In spite of jokes and peanuts they finally got into the tent. They bought their tickets separately so that their seats might be separate, and they found to their horror that the Australian bushman had sold them six in a row, and that every one in the place was staring at their extraordinary costumes. This rather pleased them, but they tried to look as if they didn’t care and stared around the tent.

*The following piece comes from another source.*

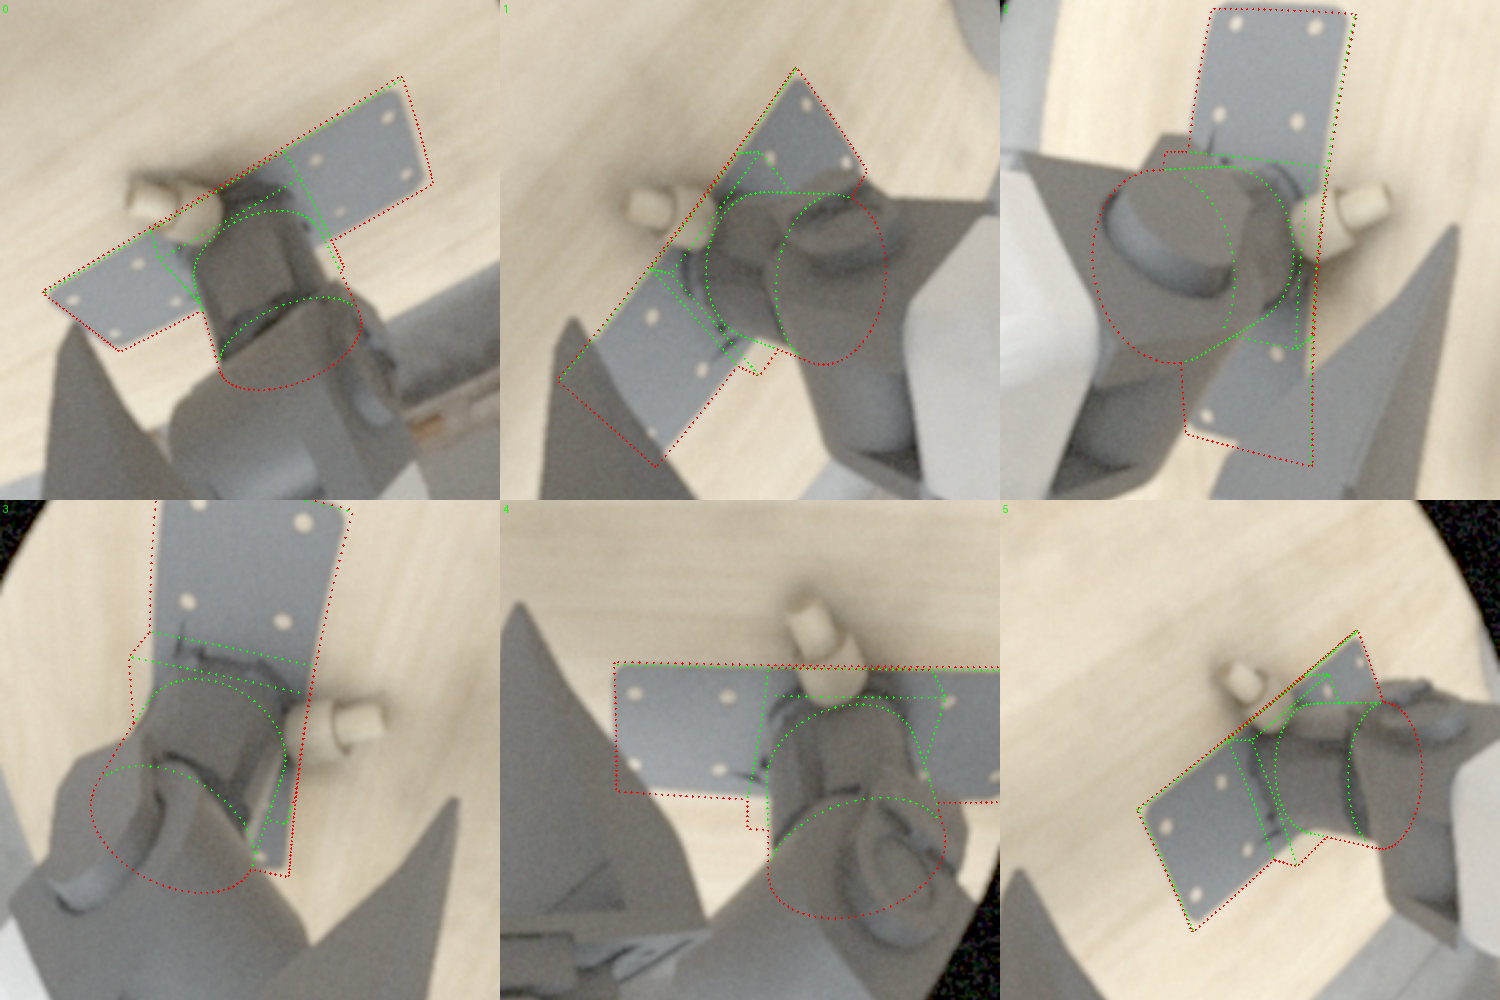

After some munching of peanuts and stamping of feet (this latter chiefly by Texas, he of the carmine sweater and no coat, who was anxious to smash Smasher) a bell rang and the show had begun. A curtain opened at one side and in galloped a white horse and rider. Texas sprang up and started for the ring. Texas thought it was Smasher, and he grumbled some when he found it was only “Madam Nicolini, the daring equestrienne!” Texas admitted that her riding wasn’t bad, but he vowed he’d make her turn pale with envy when he once set out on Smasher. Seeing that Madam Nicolini had a perpetual blush of red paint that beat her rival’s sweater, Texas finally took back his rash threat and settled down to growl once more.